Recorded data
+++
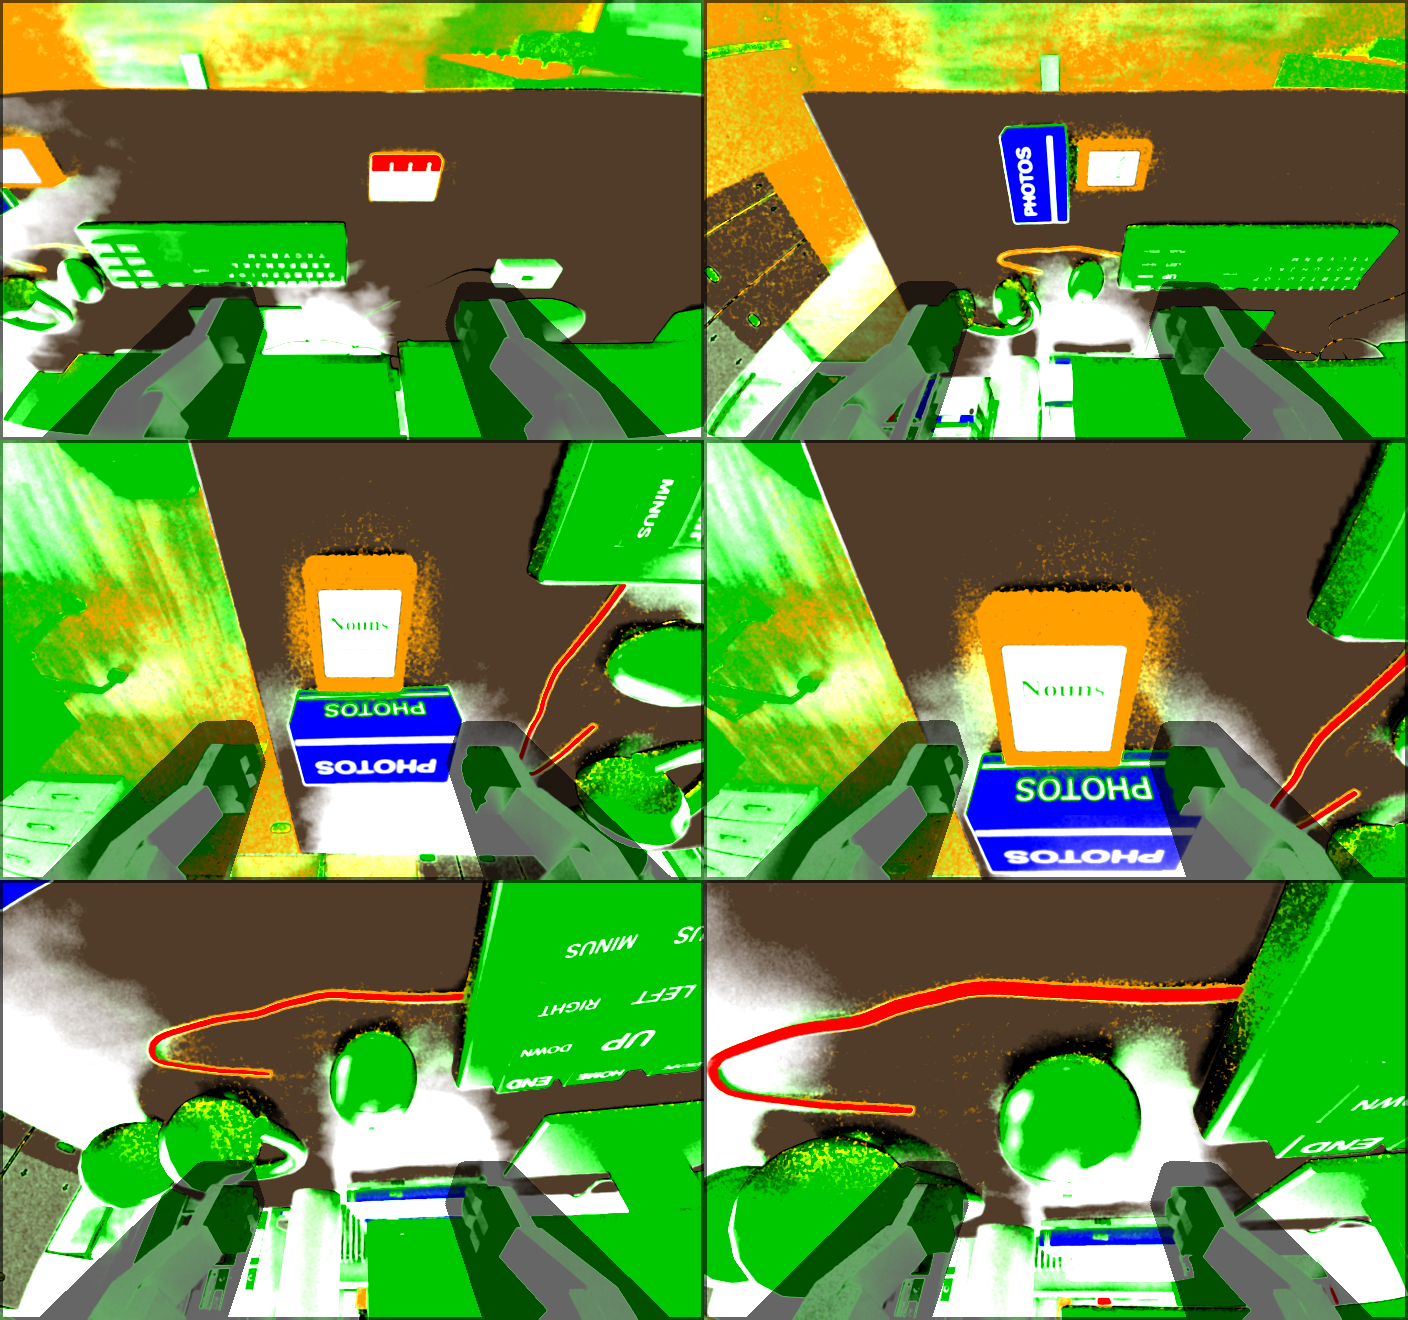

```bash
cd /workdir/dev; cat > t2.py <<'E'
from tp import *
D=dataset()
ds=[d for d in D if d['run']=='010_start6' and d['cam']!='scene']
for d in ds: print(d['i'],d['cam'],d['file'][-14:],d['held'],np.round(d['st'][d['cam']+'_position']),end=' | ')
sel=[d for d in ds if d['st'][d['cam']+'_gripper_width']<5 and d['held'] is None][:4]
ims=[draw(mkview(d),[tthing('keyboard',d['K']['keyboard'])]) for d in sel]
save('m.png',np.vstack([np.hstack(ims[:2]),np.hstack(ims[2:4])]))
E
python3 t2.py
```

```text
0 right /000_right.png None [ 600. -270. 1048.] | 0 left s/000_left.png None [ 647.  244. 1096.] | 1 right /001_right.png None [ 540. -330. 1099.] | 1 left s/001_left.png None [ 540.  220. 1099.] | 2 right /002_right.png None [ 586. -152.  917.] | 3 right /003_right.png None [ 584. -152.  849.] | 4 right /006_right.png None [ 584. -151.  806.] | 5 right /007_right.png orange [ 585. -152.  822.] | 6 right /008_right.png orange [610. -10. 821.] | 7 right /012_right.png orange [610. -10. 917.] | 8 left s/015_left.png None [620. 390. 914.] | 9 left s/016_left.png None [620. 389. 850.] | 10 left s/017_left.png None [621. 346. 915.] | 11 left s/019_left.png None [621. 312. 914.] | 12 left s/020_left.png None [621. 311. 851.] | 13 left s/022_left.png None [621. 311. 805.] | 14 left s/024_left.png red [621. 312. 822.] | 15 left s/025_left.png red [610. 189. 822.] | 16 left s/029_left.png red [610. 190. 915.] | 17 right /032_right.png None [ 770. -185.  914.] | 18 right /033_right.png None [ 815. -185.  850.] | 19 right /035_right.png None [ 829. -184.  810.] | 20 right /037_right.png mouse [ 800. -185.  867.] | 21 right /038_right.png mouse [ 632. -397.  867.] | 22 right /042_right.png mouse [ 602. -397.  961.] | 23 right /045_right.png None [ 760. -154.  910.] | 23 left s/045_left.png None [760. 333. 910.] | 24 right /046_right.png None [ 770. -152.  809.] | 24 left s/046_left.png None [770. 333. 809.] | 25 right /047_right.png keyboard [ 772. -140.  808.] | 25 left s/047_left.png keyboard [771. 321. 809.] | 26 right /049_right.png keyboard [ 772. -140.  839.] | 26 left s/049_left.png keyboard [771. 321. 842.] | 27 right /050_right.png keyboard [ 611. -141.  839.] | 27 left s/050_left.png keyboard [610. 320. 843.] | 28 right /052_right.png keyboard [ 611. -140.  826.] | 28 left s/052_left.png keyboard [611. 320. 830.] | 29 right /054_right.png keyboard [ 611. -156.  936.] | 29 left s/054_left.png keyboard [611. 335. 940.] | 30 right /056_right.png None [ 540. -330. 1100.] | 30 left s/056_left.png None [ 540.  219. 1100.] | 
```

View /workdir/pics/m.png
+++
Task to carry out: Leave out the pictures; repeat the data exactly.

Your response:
```bash
cd /workdir/dev; cat > t2.py <<'E'
from tp import *
D=dataset()
ds=[d for d in D if d['run']=='010_start6' and d['cam']!='scene']
for d in ds: print(d['i'],d['cam'],d['file'][-14:],d['held'],np.round(d['st'][d['cam']+'_position']),end=' | ')
sel=[d for d in ds if d['st'][d['cam']+'_gripper_width']<5 and d['held'] is None][:4]
ims=[draw(mkview(d),[tthing('keyboard',d['K']['keyboard'])]) for d in sel]
save('m.png',np.vstack([np.hstack(ims[:2]),np.hstack(ims[2:4])]))
E
python3 t2.py
```

```text
0 right /000_right.png None [ 600. -270. 1048.] | 0 left s/000_left.png None [ 647.  244. 1096.] | 1 right /001_right.png None [ 540. -330. 1099.] | 1 left s/001_left.png None [ 540.  220. 1099.] | 2 right /002_right.png None [ 586. -152.  917.] | 3 right /003_right.png None [ 584. -152.  849.] | 4 right /006_right.png None [ 584. -151.  806.] | 5 right /007_right.png orange [ 585. -152.  822.] | 6 right /008_right.png orange [610. -10. 821.] | 7 right /012_right.png orange [610. -10. 917.] | 8 left s/015_left.png None [620. 390. 914.] | 9 left s/016_left.png None [620. 389. 850.] | 10 left s/017_left.png None [621. 346. 915.] | 11 left s/019_left.png None [621. 312. 914.] | 12 left s/020_left.png None [621. 311. 851.] | 13 left s/022_left.png None [621. 311. 805.] | 14 left s/024_left.png red [621. 312. 822.] | 15 left s/025_left.png red [610. 189. 822.] | 16 left s/029_left.png red [610. 190. 915.] | 17 right /032_right.png None [ 770. -185.  914.] | 18 right /033_right.png None [ 815. -185.  850.] | 19 right /035_right.png None [ 829. -184.  810.] | 20 right /037_right.png mouse [ 800. -185.  867.] | 21 right /038_right.png mouse [ 632. -397.  867.] | 22 right /042_right.png mouse [ 602. -397.  961.] | 23 right /045_right.png None [ 760. -154.  910.] | 23 left s/045_left.png None [760. 333. 910.] | 24 right /046_right.png None [ 770. -152.  809.] | 24 left s/046_left.png None [770. 333. 809.] | 25 right /047_right.png keyboard [ 772. -140.  808.] | 25 left s/047_left.png keyboard [771. 321. 809.] | 26 right /049_right.png keyboard [ 772. -140.  839.] | 26 left s/049_left.png keyboard [771. 321. 842.] | 27 right /050_right.png keyboard [ 611. -141.  839.] | 27 left s/050_left.png keyboard [610. 320. 843.] | 28 right /052_right.png keyboard [ 611. -140.  826.] | 28 left s/052_left.png keyboard [611. 320. 830.] | 29 right /054_right.png keyboard [ 611. -156.  936.] | 29 left s/054_left.png keyboard [611. 335. 940.] | 30 right /056_right.png None [ 540. -330. 1100.] | 30 left s/056_left.png None [ 540.  219. 1100.] | 
```

View /workdir/pics/m.png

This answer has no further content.